「変な奴だろ?うちの院長。」
有「・・・・・・あぁ。本当に変な奴だ。」
「お前、口開いてたもんな。言葉も戻ってるし。」
有「マジであれが院長なのか?ある意味お前らより衝撃的だったかも。」
「なんだよそれ。」
"お前らより"って桜館の奴らのことか?
まぁ、あいつらも変人ばっかだからな。
有「あんなんで本当に論文とか書けるのかよ。」
「医学会ではかなり有名な名医だぞ。」
有「そ、そうなのか?・・・見えん。」
「だろうな。」
よっぽどインパクトが強かったらしい。
どこぞへ歩いていく院長様を変な顔して見つめる有希。
有「ふぅ、なんかどっと疲れた。」
そりゃそうだろ。
気のきかない同期の次は変なおっさん。
不愉快のオンパレードだな。
「飲み物取ってくる。まだ飲めるか?」
有「もちろん。何でもいいよ。」
時計を見ればパーティーも終盤。
今日の目的も達成できたし
あとはのんびり時間が過ぎるのを待とうと思う。
『五十嵐さん!先日はありがとうございました!』
ドリンクに手を伸ばすと声をかけられた。
振り返ると見覚えのある二人の男。
そうだ、3日前の手術で・・・
(面倒だ・・・)
だがこれも仕事の一環。
こういう会話はこなしておかなければならない。
『では!足止めしてすみませんでした!』
「いえ、こちらこそ。」
『またお願いすることがあると思いますので!その際は宜しくお願いします!』
「はい。僕でお役に立てることがあれば。」
まるで定形文を読むような会話だな。
まぁ、苦手ではないが好きでもない。
---仕事で実績を認められること
男なら誰もが目指し、手に入れたいものだろう。
その為には技術力の向上。
そして人付き合いが欠かせない、と思う。
幸か不幸か、俺の場合人目につくこの外見のおかげで技術の方に集中することができている。
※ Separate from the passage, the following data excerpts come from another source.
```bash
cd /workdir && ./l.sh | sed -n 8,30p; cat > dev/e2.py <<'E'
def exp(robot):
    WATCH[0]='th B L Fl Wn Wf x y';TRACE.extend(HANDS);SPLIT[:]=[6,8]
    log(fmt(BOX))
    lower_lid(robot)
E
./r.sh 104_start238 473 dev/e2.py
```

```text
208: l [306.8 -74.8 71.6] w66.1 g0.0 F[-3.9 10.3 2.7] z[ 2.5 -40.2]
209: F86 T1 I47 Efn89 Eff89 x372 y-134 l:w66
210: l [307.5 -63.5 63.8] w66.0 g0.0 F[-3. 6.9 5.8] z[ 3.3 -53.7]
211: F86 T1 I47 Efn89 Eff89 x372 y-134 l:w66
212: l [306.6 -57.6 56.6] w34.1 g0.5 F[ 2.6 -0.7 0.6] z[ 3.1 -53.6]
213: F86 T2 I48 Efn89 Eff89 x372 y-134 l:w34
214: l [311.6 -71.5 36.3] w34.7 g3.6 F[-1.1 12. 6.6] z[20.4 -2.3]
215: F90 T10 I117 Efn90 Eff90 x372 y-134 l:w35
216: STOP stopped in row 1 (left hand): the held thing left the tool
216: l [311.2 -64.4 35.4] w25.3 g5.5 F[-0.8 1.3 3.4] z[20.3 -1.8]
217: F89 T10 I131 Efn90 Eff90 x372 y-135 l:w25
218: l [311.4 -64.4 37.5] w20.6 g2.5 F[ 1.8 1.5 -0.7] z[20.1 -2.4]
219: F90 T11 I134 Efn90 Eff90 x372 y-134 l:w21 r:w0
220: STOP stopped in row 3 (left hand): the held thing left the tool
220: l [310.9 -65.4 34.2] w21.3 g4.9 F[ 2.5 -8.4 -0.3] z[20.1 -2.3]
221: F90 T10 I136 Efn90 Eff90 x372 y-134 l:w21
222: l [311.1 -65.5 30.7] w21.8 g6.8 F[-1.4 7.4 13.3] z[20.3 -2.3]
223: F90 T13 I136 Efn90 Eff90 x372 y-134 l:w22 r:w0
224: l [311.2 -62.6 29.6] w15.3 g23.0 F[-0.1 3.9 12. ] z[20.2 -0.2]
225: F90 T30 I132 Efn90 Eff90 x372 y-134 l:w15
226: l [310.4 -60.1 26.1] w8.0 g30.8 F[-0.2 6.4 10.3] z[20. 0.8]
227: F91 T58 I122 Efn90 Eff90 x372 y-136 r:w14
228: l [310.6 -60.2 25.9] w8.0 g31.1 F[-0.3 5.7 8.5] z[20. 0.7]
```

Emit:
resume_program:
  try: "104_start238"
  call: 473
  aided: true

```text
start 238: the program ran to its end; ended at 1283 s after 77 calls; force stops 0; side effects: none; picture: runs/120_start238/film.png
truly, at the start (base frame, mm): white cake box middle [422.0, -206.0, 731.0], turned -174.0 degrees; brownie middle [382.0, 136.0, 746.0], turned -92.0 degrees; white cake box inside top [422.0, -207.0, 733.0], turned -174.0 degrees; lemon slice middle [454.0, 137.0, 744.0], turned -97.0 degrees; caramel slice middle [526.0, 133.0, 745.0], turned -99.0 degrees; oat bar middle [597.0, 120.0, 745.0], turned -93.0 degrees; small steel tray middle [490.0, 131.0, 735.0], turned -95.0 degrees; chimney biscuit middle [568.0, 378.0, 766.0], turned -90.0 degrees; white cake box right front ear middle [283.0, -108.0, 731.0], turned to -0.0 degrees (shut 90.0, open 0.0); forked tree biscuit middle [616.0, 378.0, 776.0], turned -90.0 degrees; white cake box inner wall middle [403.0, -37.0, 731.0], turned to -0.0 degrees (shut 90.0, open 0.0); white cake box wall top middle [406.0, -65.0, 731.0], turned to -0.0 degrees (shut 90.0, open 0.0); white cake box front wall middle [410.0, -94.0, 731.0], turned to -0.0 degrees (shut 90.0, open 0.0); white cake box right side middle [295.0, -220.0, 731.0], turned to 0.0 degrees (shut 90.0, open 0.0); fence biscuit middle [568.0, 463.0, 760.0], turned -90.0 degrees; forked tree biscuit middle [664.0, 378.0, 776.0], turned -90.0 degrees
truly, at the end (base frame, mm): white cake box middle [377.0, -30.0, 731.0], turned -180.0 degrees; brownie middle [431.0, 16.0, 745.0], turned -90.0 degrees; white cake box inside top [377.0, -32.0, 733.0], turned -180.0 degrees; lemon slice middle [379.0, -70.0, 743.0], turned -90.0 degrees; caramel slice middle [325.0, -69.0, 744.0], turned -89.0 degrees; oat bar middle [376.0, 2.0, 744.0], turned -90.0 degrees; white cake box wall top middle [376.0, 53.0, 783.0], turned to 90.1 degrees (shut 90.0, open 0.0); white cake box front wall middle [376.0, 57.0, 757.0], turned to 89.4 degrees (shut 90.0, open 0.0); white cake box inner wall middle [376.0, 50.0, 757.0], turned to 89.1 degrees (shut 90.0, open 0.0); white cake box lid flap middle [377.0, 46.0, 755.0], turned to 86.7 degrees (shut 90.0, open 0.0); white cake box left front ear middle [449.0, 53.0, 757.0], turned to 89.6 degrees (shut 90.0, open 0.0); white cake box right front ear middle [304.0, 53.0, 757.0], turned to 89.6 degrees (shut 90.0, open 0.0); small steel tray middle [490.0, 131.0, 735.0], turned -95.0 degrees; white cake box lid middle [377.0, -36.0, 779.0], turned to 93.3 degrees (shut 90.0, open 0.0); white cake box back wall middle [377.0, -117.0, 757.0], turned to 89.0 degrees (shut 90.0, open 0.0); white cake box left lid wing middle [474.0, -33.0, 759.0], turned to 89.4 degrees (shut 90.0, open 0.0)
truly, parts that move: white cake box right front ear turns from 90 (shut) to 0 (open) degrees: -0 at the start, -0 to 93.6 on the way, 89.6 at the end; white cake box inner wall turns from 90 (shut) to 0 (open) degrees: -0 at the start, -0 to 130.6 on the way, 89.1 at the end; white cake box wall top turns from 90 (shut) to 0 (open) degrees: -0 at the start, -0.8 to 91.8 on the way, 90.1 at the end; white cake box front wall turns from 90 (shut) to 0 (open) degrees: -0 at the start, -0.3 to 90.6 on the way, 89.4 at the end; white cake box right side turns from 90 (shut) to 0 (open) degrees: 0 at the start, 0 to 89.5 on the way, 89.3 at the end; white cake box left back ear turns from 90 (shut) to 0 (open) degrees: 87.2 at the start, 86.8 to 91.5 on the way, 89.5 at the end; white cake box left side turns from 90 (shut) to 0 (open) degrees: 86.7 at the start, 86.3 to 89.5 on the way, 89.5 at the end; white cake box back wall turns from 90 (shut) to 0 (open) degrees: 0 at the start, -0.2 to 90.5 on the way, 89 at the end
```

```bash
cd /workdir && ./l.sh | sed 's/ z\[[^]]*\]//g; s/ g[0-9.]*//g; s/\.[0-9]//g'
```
なぜって、自分から近づかなくても相手が進んで近づいてくるからだ。
男も、そして女も同じ。
だが--
---見た目に近寄ってくる人間は信用するな
これは自然に学習したことだ。
それは年齢を重ねるごとに余計に身に染みて感じている。
『本当の俺』を見てる奴なんていない。
『見ようとする奴』なんてもっといない。
(なんだ、酔っちまったのか俺は・・・)
なに辛気臭く考え込んでんだ。
いつになくつまらないことを考えてしまった。
やはり今日は何らかのウイルスに感染しているらしい。
とりあえず戻ろう。
少し時間食っちまったからな。
爽やかな匂いのするドリンクを手に取る。
そして有希の方へと体を向けた。
(・・・・・・・・工藤?)
いつの間にやって来たのか、有希の隣に男が座っている。
よく見なくてもあいつは工藤。
事あるごとに突っかかってくる面倒な奴だ。
(・・・・・・・どうかしたのか?)
心なしか有希の様子がおかしい、ような気がする。
俯いて---拳を固く握っている?
なんだ、何かあったのか。
ここからじゃ表情が良く見えない。
(妙なことされてんじゃねぇだろうな・・・)
公衆の面前でまさかとは思うが少々焦りを覚える。
手に取ったグラスを戻し、足早に有希の下へ向かった。
「おい、何やって---」
(・・・・・・・・・!)
名前を呼ぼうとした、その時
有希がゆっくりと立ち上がった。